If there are multiple iterations in your run, you can select them using --iterations
. By default every iteration is selected. You can also dump this table to a
JSON or CSV file automatically with the -o
flag. Since there are usually more parameters to the test than you care to see in the output, all of them are hidden by default.
If you'd like to add a column for a particular parameter value, like config_load_options_concurrency
in the example above, you may pass a list of parameters to the --params
flag.
See the --help
output for more options and details.
You can use the included query.py
script to retrieve the results from the benchmark run. Many other usage metrics from tools may have been
uploaded to the OpenSearch database as well, but this script will help you download the relevant llm-load-test metrics so you may
more easily plot and analyze them.
usage: query.py [-h] [--runs RUNS] [--iterations ITERATIONS] [--metric-types METRIC_TYPES] [--params PARAMS] [-o OUTPUT] [--sql]
options:
-h, --help show this help message and exit
--runs RUNS list of run uuids to fetch results for, ex: <uuid-1>,<uuid-2>,<uuid-3>...
--iterations ITERATIONS
list of run iterations to fetch results for, ex: <uuid-1>,<uuid-2>,<uuid-3>...
--metric-types METRIC_TYPES
list of metric types to fetch results for, ex: <name-1>,<name-2>,<name-3>...
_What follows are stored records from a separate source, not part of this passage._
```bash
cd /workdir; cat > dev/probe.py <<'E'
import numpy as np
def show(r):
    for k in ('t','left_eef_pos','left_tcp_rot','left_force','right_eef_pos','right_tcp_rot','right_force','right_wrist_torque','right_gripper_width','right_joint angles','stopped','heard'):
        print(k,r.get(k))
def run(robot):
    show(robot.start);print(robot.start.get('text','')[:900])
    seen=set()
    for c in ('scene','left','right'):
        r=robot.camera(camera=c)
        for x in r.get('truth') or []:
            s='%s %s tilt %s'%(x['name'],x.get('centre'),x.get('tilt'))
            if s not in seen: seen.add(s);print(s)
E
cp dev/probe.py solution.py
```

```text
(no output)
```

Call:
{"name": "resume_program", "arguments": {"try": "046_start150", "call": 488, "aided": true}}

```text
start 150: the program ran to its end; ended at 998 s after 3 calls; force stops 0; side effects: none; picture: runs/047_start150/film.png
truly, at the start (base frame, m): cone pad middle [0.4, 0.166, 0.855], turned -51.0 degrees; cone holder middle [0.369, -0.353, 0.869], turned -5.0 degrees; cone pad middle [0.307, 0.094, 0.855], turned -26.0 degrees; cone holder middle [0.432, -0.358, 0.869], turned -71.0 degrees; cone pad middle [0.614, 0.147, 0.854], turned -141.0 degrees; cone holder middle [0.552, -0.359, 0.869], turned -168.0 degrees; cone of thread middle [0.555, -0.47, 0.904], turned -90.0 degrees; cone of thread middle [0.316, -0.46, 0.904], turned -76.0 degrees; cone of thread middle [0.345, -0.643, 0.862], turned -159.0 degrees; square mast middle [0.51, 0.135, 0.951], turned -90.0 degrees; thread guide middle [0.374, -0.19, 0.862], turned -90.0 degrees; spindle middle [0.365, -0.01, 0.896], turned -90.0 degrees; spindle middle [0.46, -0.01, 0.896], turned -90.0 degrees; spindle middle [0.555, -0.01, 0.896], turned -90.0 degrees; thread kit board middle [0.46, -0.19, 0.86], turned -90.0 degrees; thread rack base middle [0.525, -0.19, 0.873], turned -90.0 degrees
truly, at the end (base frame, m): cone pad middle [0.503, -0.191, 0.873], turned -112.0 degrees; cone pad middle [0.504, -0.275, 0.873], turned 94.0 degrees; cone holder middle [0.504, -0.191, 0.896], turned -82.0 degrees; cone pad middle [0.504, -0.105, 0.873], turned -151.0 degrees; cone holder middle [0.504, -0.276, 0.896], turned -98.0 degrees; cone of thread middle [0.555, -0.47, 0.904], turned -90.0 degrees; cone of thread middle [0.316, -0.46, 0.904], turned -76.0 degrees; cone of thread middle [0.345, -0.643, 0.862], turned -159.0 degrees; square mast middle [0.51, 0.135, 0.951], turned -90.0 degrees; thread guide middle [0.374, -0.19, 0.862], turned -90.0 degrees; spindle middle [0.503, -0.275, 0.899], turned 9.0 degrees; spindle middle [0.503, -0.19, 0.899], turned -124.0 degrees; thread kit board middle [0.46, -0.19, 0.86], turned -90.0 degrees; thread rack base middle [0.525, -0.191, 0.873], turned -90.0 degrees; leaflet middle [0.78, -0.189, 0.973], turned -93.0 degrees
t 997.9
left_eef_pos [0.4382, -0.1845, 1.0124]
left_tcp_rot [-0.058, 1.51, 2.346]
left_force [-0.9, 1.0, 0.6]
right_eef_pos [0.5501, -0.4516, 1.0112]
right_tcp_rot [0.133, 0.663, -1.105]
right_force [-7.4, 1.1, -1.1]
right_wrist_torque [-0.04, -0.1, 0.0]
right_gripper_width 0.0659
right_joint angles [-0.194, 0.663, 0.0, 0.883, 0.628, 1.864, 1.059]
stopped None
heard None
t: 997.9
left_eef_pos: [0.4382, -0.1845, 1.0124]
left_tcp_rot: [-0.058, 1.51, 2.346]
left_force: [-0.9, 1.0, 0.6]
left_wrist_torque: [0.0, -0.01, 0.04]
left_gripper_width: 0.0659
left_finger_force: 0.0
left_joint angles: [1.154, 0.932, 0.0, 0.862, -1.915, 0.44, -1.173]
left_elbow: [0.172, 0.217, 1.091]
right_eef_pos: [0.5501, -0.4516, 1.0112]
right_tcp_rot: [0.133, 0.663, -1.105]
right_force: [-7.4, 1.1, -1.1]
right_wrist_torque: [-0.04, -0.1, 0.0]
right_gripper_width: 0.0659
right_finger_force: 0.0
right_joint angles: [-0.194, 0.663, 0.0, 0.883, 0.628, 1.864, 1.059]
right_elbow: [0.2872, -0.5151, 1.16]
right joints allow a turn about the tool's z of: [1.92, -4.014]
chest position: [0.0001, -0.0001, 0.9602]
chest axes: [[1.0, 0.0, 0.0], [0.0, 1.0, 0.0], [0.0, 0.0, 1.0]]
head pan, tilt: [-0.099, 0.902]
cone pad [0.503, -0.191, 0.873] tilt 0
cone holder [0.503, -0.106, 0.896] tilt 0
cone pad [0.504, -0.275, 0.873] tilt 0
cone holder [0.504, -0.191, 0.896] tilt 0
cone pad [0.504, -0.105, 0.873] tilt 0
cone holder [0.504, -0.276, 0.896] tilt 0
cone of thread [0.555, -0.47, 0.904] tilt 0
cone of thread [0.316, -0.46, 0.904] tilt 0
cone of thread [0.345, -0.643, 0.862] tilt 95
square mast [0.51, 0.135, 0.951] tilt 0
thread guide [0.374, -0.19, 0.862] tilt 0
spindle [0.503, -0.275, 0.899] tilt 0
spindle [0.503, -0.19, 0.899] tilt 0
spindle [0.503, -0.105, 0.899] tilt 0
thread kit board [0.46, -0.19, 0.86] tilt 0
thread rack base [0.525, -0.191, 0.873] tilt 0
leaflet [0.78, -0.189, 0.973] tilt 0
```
--params PARAMS list of parameters from payload to include with the output
-o OUTPUT, --output OUTPUT
path to create output file, format is determined by file extension. '.json'/'.csv' supported
--sql print the SQL that will run against OpenSearch
- config.yaml.j2: Template file to generate llm-load-test config
- config_convert.py: This script is not used in the benchmark. It is a helper for us to generate
config.yaml.j2
and some other boilerplate from a full llm-load-test config file. - llm-base: Boilerplate for Crucible. This was copied from
bench-ilab
directly. - llm-client: Core script that downloads llm-load-test, templates the config file, and runs llm-load-test.
- llm-get-runtime: Required by Crucible. Simple script that calculates how much time our benchmark will run for. Requests an indefinite runtime.
- llm-load-test-config.yaml: This file is also not directly used in the benchmark. It is used in conjunction with
config_convert.py
to generate a template file and other boilerplate. - llm-post-process: Core script that processes any artifact and generates a CommonDataModel payload. At this point, the only data being considered is the output json file from llm-load-test.
- multiplex.json: Required by Crucible. Allows you to use regex to perform input validation.
- random-but-same: Random bytes to be used as some randomness if needed (not currently used).
- rickshaw.json: Required by Crucible. Tells Crucible where to find your scripts (
llm-client
,llm-post-process
, etc) and any other files you want to copy into the run. - run-llm.json: Used to run and configure your benchmark. It is not a necessary file to make the benchmark work, but a copy with all parameters listed is given here for your convenience. This file is used when running the benchmark
crucible run --from-file run-llm.json
- workshop.json: Required by Crucible. Specifies necessary dependencies to include in the container that will run on the SUT. It is used to install the dependencies required by llm-load-test.